Paul Taylor, a professor of psychology at Lancaster University, was the lead author on a 2013 study that simulated a workplace with counterproductive employees. He and his fellow researchers offered certain subjects cash in exchange for smuggling corporate secrets to outside parties, and as all of the subjects went about their day as “coworkers,” the researchers monitored their communications.
“If a person is planning to act maliciously to damage their employer or sneak out commercially sensitive material,” Taylor later wrote, “the way they interact with their co-workers changes.” In Taylor’s simulated workplace, employees on the verge of going rogue tended to use singular rather than plural pronouns and words with more negative connotations. When two communicators are in tune, they will typically mimic each others’ words as conversation unfolds—a way of telegraphing cooperation. But “toxic” employees, whether consciously or not, cut down on this mimicry so severely that this metric could be used to differentiate about 93 percent of harmful employees from their well-intentioned peers.
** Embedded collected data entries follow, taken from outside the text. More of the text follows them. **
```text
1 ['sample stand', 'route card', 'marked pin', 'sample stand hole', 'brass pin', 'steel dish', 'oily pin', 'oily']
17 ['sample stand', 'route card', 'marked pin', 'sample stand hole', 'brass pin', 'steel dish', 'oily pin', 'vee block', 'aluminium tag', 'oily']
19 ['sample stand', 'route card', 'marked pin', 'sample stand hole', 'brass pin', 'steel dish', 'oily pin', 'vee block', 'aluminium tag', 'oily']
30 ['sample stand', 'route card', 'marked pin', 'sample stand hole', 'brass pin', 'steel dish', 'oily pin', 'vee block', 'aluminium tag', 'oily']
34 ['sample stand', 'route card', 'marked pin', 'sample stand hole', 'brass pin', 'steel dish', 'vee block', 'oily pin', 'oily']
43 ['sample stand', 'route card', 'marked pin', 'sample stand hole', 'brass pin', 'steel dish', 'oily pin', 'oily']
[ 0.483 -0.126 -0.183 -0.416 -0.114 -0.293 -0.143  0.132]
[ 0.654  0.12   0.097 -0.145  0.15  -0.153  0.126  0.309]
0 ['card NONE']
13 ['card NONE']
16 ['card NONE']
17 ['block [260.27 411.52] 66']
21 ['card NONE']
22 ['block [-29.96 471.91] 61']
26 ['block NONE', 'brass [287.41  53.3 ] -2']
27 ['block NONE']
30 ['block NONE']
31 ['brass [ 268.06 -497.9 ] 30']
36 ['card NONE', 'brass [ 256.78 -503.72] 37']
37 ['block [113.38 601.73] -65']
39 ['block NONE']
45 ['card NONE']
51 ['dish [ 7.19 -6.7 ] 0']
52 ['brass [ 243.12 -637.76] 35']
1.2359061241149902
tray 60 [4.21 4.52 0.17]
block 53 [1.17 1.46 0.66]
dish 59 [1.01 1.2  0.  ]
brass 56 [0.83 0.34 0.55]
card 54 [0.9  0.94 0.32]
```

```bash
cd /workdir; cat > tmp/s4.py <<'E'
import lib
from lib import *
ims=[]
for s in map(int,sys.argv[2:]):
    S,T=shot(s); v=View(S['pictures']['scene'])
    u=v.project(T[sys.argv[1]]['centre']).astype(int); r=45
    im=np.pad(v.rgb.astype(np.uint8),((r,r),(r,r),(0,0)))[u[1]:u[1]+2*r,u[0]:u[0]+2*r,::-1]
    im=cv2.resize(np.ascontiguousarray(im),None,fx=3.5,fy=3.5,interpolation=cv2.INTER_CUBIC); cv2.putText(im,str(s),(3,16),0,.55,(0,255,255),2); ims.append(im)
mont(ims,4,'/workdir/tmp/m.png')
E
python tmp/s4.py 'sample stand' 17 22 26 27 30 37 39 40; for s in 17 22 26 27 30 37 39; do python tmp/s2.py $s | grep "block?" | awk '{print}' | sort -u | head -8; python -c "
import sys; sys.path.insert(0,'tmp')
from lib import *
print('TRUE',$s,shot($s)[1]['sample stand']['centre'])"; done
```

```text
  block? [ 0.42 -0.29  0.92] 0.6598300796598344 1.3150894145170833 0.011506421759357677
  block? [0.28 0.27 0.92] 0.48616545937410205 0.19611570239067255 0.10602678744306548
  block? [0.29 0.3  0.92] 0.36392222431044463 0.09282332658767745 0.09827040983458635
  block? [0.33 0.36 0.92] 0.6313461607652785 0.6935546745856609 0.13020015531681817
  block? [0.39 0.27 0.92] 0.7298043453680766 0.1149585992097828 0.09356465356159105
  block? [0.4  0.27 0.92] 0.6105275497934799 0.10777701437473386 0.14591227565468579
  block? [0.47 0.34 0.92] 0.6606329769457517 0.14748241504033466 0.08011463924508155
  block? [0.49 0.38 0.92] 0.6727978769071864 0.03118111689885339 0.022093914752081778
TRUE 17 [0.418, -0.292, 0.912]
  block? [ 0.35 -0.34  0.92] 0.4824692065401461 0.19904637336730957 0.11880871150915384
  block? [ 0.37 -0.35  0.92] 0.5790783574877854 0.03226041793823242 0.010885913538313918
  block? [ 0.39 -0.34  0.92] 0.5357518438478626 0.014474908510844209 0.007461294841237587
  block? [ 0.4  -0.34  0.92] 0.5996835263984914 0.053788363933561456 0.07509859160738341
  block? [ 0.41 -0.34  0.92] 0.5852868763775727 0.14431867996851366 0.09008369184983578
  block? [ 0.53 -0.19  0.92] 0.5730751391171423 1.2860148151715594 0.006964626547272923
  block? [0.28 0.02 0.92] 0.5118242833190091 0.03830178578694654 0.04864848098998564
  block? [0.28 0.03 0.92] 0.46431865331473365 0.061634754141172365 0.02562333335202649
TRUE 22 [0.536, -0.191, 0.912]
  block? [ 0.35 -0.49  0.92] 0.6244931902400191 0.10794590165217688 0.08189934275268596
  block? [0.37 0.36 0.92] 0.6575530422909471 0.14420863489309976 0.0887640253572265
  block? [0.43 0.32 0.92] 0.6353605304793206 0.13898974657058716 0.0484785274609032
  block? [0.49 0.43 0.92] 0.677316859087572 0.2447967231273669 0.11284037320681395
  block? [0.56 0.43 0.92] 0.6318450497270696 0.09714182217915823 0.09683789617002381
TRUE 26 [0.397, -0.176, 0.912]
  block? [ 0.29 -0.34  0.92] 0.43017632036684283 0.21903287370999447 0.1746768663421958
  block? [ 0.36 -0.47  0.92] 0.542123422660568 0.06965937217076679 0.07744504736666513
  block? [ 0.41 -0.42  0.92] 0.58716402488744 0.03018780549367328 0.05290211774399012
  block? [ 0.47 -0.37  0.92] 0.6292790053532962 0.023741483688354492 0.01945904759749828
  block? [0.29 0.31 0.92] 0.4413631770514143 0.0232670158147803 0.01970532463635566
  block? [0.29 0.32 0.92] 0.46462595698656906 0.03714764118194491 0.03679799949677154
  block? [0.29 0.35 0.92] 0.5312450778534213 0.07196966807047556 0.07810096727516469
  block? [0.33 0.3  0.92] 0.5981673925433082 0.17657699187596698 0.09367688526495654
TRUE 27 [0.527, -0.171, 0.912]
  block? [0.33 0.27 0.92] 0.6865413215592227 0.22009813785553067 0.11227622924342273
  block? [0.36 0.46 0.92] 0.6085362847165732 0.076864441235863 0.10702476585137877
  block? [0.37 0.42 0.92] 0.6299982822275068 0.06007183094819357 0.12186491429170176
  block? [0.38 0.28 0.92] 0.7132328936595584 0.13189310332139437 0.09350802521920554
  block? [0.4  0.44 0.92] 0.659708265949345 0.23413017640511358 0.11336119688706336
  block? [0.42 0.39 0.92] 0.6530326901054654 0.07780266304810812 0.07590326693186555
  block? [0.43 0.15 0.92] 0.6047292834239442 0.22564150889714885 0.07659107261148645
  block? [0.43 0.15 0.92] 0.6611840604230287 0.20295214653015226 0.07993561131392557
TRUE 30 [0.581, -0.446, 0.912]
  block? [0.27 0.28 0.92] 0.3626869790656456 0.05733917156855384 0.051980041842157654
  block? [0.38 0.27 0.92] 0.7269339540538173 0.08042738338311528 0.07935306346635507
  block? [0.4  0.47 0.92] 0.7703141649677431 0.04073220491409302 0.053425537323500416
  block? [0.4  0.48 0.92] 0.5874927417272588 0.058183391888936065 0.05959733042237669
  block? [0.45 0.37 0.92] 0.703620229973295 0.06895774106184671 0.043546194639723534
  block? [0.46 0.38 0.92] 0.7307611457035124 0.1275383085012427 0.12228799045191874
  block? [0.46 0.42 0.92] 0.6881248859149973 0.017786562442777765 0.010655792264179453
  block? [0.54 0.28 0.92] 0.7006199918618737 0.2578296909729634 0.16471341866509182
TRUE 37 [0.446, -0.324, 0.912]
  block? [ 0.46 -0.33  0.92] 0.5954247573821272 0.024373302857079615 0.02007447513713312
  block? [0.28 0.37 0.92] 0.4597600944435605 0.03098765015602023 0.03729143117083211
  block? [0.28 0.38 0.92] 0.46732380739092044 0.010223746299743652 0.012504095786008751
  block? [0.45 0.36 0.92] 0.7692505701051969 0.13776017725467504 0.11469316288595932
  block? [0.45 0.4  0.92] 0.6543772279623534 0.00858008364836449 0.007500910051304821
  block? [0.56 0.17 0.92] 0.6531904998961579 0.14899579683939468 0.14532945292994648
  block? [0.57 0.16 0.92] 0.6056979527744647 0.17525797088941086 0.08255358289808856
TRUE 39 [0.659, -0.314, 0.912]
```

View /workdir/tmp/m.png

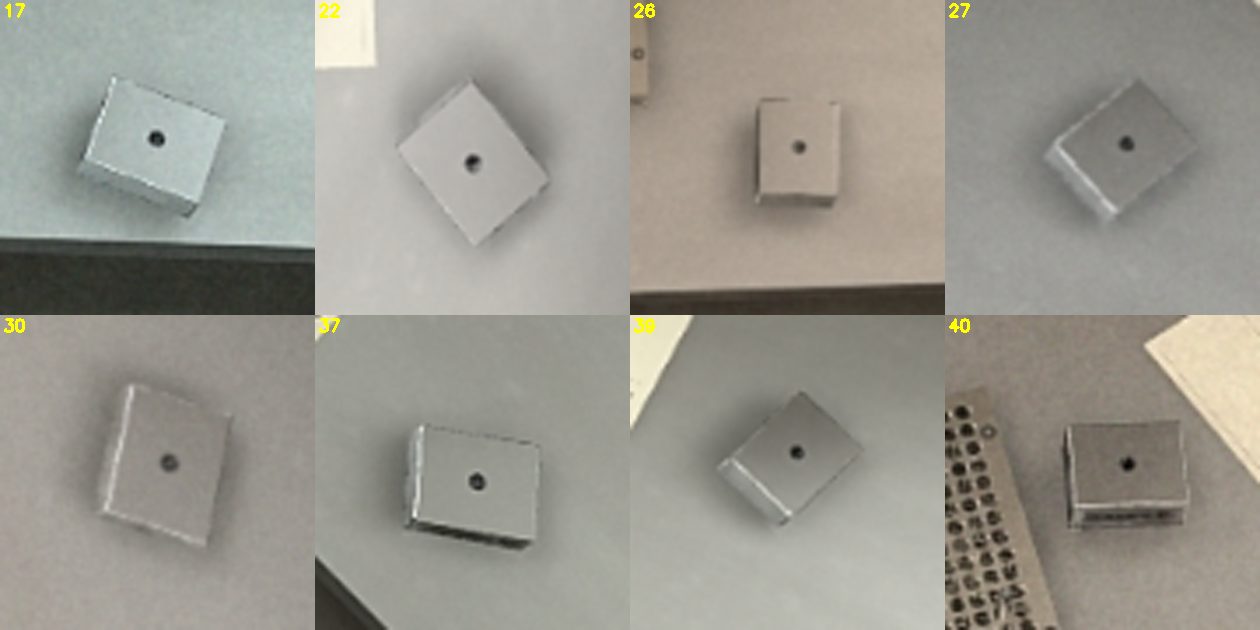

But trying to anticipate misbehavior has its limits. Several employers, from professional dog-walkers to 500-person corporations, for example, evaluate candidates’ credit reports alongside their résumés and cover letters. A bad credit report, the thinking goes, is a sign of financial irresponsibility, which in turn could be read as portending dishonesty on the job. In 2009, about 47 percent of Maryland companies polled by the state’s Society for Human Resource Management said they used credit reports to evaluate candidates for some positions. (13 percent used them for all applicants.) Today, the practice is legal in 40 states.